OpenClaw's local API has no hard limits, but external services do. Here is what to plan for.

OpenClaw Local API

No hard limit (hardware-dependent)

Typically handles 100+ requests/second on modern hardware. Bottleneck is usually the LLM API, not OpenClaw itself.

Claude API (Anthropic)

Varies by tier (40-4000 RPM)

Use OpenClaw's request queue to smooth burst traffic. Cache common responses to reduce API calls.

GPT-4 API (OpenAI)

Varies by tier (500-10000 RPM)

Monitor usage in OpenClaw's dashboard. Set up alerts for approaching limits.

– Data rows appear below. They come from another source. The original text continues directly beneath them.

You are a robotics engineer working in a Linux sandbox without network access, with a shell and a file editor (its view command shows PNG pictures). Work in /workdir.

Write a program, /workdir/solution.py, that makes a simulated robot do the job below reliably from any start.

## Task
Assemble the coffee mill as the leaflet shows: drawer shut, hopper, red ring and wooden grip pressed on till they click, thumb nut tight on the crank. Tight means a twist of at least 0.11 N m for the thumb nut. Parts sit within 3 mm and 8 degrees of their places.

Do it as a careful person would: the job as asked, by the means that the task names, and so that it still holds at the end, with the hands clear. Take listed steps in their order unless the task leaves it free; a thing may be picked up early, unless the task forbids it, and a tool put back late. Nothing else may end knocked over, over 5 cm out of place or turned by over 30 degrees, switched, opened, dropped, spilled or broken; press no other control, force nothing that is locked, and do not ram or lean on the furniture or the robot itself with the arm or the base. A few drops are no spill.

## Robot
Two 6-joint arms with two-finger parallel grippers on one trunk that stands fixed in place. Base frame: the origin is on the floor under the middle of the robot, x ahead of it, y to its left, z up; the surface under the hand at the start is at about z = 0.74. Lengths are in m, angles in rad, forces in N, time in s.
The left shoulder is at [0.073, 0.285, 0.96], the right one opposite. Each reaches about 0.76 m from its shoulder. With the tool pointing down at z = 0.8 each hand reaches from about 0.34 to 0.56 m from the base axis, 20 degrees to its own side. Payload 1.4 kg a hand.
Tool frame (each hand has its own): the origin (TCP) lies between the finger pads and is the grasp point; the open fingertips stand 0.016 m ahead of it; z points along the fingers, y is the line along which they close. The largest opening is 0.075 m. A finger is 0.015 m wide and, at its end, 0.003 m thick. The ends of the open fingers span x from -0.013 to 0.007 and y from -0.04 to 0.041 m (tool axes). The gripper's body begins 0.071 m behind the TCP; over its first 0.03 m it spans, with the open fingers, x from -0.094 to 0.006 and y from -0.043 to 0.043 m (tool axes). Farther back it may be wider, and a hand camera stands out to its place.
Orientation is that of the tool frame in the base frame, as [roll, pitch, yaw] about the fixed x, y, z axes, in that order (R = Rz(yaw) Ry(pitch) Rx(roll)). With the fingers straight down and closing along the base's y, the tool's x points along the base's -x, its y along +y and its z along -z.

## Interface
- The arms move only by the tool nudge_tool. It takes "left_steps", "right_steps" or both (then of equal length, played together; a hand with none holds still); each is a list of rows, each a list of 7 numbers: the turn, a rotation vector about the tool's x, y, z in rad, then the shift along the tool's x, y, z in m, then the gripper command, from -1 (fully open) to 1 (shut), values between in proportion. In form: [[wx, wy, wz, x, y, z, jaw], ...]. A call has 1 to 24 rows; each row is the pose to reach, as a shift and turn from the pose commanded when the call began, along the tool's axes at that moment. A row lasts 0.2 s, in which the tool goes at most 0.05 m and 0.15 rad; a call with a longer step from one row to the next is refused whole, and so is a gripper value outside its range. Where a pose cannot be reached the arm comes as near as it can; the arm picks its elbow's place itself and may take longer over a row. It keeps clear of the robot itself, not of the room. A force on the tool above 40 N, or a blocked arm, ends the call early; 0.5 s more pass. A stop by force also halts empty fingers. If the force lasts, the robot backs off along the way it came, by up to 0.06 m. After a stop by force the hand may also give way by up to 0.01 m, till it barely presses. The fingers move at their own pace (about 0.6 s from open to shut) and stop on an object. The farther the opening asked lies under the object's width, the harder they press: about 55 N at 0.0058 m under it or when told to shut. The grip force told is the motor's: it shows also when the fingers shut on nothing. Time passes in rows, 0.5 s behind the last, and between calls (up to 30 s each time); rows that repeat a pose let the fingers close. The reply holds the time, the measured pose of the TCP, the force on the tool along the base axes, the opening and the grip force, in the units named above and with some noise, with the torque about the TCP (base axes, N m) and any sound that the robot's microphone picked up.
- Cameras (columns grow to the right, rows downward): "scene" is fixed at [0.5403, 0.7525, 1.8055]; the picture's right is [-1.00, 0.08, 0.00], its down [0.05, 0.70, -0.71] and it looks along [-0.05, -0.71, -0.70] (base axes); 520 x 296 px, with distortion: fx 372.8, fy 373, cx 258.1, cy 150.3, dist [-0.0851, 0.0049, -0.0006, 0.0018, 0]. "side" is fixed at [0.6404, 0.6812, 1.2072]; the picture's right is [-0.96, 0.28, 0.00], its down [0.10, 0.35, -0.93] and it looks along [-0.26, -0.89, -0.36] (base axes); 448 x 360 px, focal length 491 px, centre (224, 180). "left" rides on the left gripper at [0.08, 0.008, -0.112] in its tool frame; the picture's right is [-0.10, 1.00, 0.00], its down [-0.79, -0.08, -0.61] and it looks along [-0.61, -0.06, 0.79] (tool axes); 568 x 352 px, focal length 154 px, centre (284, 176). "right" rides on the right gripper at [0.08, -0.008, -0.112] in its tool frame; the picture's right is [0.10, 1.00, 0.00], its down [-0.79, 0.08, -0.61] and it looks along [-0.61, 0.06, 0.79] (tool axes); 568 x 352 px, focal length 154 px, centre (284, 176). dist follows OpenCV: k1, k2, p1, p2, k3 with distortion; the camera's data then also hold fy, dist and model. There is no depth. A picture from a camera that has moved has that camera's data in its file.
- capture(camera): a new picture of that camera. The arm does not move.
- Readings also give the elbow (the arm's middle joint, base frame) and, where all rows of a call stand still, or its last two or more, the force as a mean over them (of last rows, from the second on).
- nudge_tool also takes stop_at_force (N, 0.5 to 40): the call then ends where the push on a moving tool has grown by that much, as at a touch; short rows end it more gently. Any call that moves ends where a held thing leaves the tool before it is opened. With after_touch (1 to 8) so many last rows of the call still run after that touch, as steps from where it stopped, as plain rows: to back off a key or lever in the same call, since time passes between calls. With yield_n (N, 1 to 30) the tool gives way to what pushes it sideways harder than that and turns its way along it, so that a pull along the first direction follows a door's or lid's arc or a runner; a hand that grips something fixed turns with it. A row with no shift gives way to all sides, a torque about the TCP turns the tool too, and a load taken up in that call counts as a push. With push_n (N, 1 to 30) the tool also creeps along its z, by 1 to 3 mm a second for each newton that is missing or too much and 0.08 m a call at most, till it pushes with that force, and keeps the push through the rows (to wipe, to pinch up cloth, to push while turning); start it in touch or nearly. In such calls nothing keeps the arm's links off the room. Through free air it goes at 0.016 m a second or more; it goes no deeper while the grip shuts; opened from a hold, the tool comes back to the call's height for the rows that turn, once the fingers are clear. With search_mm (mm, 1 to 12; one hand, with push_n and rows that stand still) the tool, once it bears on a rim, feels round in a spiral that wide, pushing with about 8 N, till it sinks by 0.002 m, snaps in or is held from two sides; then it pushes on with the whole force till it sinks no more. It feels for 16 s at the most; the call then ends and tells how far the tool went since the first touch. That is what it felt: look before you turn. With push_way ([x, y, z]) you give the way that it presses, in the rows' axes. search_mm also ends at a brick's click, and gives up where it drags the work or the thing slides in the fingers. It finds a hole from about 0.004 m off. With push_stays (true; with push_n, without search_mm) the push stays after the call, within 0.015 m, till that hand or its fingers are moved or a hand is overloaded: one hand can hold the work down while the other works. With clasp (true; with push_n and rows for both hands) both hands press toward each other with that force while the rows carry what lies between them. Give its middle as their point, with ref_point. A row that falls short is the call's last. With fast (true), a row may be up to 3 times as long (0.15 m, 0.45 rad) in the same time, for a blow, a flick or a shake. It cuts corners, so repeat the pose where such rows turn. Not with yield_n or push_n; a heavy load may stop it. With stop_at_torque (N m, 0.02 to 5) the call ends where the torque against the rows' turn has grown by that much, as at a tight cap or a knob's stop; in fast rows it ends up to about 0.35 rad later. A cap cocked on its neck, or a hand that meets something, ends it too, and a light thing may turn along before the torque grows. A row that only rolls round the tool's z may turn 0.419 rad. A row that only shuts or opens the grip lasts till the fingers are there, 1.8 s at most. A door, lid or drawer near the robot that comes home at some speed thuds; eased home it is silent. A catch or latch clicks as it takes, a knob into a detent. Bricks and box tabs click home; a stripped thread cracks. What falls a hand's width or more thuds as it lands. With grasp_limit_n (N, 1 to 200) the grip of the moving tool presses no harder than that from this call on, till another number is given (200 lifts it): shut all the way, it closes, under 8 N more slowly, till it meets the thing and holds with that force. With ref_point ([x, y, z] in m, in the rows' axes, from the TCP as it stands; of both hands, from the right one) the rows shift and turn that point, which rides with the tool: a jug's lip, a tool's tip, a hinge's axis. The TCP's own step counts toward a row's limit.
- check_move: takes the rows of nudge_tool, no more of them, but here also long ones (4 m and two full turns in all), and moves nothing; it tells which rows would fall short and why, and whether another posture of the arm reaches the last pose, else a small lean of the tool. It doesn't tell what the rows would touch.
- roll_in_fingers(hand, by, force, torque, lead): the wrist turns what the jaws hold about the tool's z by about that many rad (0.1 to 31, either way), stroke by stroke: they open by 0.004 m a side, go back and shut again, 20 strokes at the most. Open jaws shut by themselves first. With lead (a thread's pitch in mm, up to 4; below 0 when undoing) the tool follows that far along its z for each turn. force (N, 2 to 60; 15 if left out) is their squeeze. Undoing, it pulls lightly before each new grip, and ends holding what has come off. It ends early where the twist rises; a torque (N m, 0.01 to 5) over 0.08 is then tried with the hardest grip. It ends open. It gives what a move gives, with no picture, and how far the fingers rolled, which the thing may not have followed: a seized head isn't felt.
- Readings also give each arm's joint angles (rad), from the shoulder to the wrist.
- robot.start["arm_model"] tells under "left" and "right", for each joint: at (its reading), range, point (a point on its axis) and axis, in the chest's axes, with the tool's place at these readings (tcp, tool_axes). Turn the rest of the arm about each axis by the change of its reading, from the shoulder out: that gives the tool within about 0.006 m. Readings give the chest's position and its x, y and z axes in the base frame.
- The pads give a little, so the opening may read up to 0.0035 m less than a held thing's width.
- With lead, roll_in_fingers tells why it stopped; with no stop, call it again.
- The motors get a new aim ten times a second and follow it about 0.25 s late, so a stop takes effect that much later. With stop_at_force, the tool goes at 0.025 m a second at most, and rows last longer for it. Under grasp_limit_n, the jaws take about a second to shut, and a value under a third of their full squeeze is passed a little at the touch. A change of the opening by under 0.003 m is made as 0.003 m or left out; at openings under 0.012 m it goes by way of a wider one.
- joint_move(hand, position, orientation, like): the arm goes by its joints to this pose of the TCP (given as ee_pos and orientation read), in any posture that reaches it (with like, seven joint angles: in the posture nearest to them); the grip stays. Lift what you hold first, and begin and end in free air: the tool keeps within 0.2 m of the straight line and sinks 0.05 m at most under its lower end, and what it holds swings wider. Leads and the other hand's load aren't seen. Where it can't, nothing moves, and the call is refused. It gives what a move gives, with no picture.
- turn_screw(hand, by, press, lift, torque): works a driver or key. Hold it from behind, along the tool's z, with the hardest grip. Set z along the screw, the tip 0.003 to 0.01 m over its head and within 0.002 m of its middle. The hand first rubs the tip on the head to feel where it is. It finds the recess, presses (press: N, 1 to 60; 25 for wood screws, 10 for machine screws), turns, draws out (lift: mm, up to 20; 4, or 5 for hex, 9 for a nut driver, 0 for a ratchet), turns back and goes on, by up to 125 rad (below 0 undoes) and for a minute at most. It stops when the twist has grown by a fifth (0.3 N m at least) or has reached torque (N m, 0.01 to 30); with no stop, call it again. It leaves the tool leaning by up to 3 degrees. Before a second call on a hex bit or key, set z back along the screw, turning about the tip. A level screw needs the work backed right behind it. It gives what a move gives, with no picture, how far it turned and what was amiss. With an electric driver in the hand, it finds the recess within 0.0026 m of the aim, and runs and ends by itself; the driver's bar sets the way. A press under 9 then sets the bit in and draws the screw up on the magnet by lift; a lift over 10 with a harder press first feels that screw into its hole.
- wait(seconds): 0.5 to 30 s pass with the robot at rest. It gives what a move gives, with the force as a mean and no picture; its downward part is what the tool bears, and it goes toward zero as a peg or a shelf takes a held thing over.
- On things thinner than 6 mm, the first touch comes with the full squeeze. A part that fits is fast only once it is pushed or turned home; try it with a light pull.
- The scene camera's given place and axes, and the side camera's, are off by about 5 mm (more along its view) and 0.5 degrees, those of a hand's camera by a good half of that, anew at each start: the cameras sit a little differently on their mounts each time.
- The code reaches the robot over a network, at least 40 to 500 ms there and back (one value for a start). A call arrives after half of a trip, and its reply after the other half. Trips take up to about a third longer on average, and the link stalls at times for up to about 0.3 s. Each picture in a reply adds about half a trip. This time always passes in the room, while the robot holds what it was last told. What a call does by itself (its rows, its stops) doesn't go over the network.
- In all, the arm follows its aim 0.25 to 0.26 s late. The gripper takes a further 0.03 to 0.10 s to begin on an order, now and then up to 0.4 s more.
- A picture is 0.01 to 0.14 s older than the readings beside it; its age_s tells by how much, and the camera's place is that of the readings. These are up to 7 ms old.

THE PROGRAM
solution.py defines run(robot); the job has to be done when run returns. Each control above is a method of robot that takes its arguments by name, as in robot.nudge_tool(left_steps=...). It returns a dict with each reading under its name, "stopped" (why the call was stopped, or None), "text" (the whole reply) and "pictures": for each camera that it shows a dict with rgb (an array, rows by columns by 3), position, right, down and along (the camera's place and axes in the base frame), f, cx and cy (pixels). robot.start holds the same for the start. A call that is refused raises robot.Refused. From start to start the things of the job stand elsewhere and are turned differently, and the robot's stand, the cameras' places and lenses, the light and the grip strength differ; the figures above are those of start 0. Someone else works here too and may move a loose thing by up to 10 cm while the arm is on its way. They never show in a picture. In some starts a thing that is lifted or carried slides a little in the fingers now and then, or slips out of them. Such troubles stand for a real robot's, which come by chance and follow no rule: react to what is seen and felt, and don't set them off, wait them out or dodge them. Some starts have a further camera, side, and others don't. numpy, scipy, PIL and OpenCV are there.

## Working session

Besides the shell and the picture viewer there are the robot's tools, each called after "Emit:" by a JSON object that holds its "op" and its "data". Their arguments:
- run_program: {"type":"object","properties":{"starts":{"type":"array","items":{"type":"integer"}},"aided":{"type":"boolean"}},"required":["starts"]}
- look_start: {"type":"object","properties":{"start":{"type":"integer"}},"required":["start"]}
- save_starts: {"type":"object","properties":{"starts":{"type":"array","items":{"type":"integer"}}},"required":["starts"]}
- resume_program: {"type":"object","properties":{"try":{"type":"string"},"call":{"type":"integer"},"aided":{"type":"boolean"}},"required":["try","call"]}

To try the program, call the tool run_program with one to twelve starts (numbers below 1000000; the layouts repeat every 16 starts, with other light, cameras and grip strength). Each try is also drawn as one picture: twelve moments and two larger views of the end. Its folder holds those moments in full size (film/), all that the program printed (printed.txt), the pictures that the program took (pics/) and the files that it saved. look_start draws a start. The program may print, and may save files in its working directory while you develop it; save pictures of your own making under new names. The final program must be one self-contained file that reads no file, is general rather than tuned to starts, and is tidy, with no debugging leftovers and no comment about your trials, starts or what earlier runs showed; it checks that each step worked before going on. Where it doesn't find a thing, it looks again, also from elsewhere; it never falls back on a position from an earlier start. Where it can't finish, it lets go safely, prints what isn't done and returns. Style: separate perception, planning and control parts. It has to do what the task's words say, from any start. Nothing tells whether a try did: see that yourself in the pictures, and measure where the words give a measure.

Consider batching non-urgent requests.

Telegram Bot API

30 msg/sec to different chats

OpenClaw queues outbound messages automatically. For broadcast scenarios, messages are sent with appropriate delays.

WhatsApp Business API

Provider-dependent (typically 80/sec)

Rate limits depend on your API provider (Twilio, 360dialog). Configure the provider's limits in OpenClaw to prevent throttling.

Error Handling Best Practices

APIs fail. Networks time out. Services go down. Build resilient integrations with these practices.

  • Implement exponential backoff for retries: 1s, 2s, 4s, 8s, then fail. OpenClaw's SDK includes a retry utility.
  • Set reasonable timeouts: 10s for most APIs, 30s for LLM calls, 60s for file uploads. Never wait indefinitely.
  • Log every failed request with the full error response. OpenClaw's automation log captures this automatically.
  • Use circuit breakers: after 5 consecutive failures to an API, pause requests for 60 seconds before retrying.
  • Return meaningful error messages to users. 'Payment processing failed, retrying in 30 seconds' beats 'Error 500'.
  • Set up dead letter queues for webhook payloads that fail processing. Review and retry them manually.
  • Monitor error rates per integration. A sudden spike in failures usually means an API change or credential expiry.
  • Test failure scenarios: what happens when the LLM is down? When the CRM rate-limits you? When the webhook payload is malformed?